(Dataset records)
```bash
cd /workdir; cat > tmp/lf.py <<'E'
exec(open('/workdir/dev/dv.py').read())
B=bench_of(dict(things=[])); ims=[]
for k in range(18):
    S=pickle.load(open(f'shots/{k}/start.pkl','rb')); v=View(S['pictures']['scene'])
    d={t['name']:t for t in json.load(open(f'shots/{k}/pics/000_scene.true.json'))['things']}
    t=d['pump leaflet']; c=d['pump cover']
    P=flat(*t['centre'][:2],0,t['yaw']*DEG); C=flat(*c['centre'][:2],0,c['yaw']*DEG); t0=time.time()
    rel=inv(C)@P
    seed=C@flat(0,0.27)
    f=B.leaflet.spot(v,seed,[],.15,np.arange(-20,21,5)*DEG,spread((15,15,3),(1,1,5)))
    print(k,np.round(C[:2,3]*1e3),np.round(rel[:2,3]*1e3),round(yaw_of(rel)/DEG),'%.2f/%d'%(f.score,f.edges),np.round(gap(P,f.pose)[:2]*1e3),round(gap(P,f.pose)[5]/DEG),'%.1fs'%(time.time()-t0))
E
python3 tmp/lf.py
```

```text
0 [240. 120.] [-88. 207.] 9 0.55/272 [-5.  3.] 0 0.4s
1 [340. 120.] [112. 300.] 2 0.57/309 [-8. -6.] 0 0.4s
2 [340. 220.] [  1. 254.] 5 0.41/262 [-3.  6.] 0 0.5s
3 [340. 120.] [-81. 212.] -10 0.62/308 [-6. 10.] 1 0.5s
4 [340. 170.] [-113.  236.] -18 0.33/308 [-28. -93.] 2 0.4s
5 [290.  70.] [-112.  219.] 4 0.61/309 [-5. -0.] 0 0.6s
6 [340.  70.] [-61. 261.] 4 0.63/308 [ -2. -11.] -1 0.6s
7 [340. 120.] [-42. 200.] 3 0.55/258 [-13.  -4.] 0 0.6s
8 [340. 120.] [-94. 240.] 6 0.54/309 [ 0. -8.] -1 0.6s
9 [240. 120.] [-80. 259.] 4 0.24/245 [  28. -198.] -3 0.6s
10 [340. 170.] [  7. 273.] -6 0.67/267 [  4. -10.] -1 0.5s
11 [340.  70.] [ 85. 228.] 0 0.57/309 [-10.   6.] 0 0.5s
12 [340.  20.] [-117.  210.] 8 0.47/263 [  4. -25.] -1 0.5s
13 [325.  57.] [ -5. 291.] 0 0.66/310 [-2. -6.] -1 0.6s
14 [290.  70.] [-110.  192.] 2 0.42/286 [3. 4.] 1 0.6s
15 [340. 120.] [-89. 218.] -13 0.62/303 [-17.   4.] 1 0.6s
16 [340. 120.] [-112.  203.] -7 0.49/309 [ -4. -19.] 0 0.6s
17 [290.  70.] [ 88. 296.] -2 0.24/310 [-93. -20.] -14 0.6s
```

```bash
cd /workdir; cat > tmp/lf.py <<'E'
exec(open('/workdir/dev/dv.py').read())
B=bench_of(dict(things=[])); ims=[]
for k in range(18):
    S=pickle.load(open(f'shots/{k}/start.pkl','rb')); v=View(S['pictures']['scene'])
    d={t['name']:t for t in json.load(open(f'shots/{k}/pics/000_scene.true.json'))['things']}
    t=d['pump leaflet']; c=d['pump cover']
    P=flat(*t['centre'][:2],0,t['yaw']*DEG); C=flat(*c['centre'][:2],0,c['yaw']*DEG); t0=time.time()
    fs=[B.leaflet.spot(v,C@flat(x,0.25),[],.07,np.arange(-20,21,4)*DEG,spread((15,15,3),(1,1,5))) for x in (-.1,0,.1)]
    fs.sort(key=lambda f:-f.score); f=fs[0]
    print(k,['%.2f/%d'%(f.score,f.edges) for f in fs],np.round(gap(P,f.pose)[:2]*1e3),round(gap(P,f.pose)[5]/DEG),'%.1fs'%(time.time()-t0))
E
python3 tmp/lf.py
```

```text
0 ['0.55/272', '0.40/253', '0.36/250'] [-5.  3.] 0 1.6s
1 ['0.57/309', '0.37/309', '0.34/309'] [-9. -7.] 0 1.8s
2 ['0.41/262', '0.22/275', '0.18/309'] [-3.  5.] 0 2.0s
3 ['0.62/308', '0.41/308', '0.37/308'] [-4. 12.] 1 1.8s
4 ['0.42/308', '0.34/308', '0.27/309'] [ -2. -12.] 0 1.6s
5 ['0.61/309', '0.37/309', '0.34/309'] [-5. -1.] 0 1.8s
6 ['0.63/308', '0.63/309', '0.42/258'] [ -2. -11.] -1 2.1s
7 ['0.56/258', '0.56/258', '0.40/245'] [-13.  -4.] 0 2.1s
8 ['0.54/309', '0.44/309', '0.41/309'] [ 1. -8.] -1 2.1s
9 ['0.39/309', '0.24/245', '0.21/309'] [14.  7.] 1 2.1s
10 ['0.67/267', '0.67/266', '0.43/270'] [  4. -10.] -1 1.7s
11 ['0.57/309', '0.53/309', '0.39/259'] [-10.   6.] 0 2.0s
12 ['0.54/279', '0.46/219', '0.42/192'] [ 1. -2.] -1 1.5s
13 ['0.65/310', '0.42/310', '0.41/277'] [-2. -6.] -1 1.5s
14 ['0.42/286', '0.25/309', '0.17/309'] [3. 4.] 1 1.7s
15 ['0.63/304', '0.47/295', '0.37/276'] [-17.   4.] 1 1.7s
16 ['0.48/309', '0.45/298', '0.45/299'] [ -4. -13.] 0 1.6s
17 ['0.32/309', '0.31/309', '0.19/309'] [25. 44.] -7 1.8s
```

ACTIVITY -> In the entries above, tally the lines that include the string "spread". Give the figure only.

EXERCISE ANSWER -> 2